In Pulse (2006), an American remake of the Japanese film Kairo (2001), we learn that ghosts are using the borderless landscape of the internet to sap users’ will to live, tempting them with the promise of a chance to see a real ghost, before driving them to suicide. Pulse, which can only very loosely be termed as a found footage horror film – as it has a few sequences which are framed as ‘live’ footage – engages clearly with the idea that the internet is a dangerous place. It is a film emblematic of what Mikita Brottman suggests is a societal anxiety regarding the reach and content of the internet, and the computer as ‘a kind of magical portal – the gate of hell – through which computer viruses can escape to infect your home, turning your husband into a porn fiend and your children into the potential victims of drooling pedophiles’ (2004: 169). The horror genre more broadly has featured the internet as a locus of fear for decades, and the found footage horror subgenre in particular has become a space where discomforts around developing technology are being articulated through both themes and form.
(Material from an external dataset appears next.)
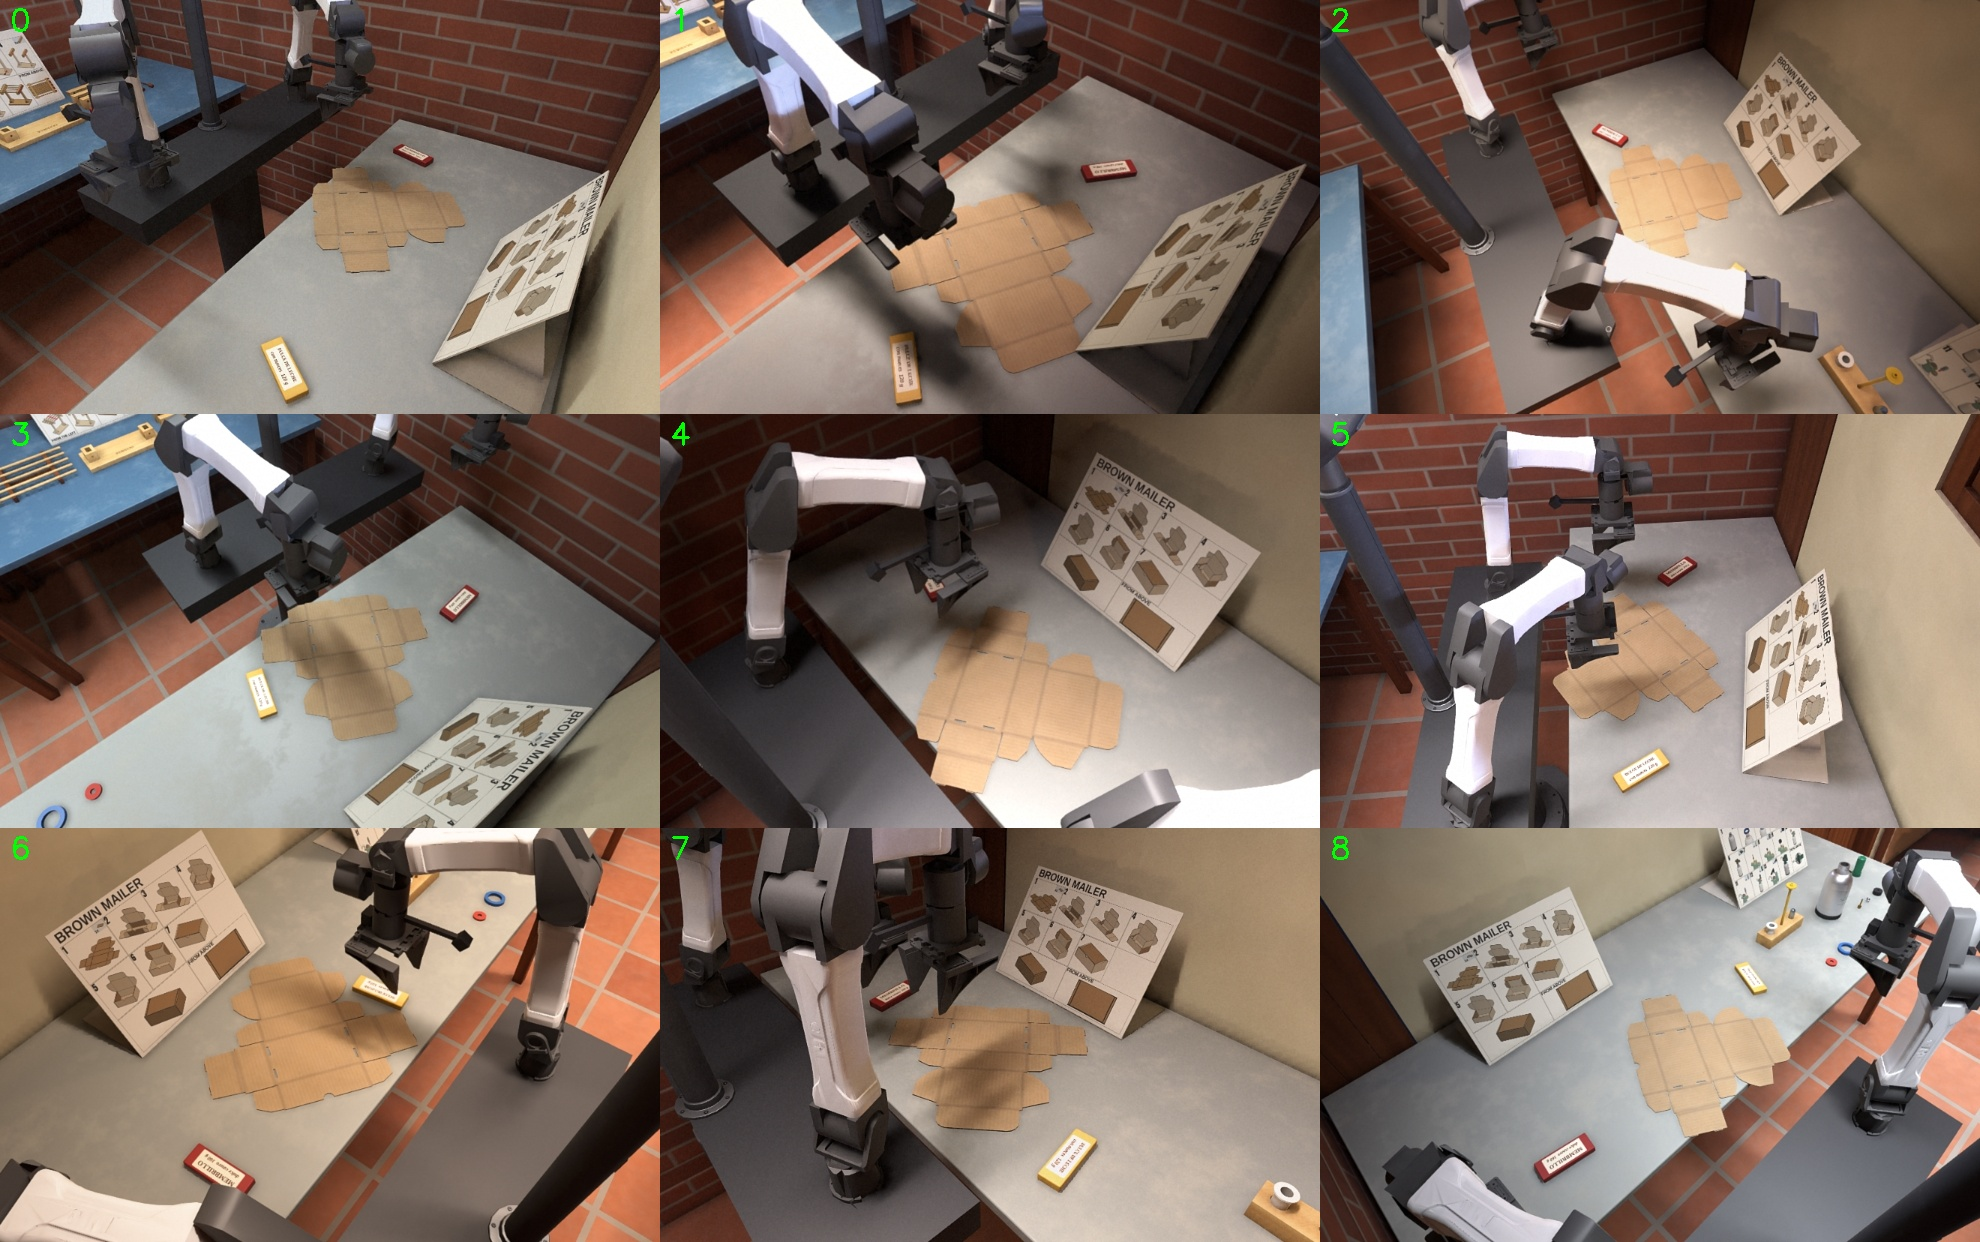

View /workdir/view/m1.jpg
It should be noted that this chapter and the one that follows will not use a large-scale cultural trauma as a focus point – as was the case with the previous part of this book – instead, they will centre around the pervasive cultural anxiety that surrounds internet use in contemporary society. The internet has been mediating traumatic events for years, and is central to several concurrent societal anxieties around the mediation of violence and the effects of living in an increasingly digital society. This chapter and the next will, therefore, examine the ubiquitous unease that surrounds the internet and its (as yet) unrealised potential for large scale trauma.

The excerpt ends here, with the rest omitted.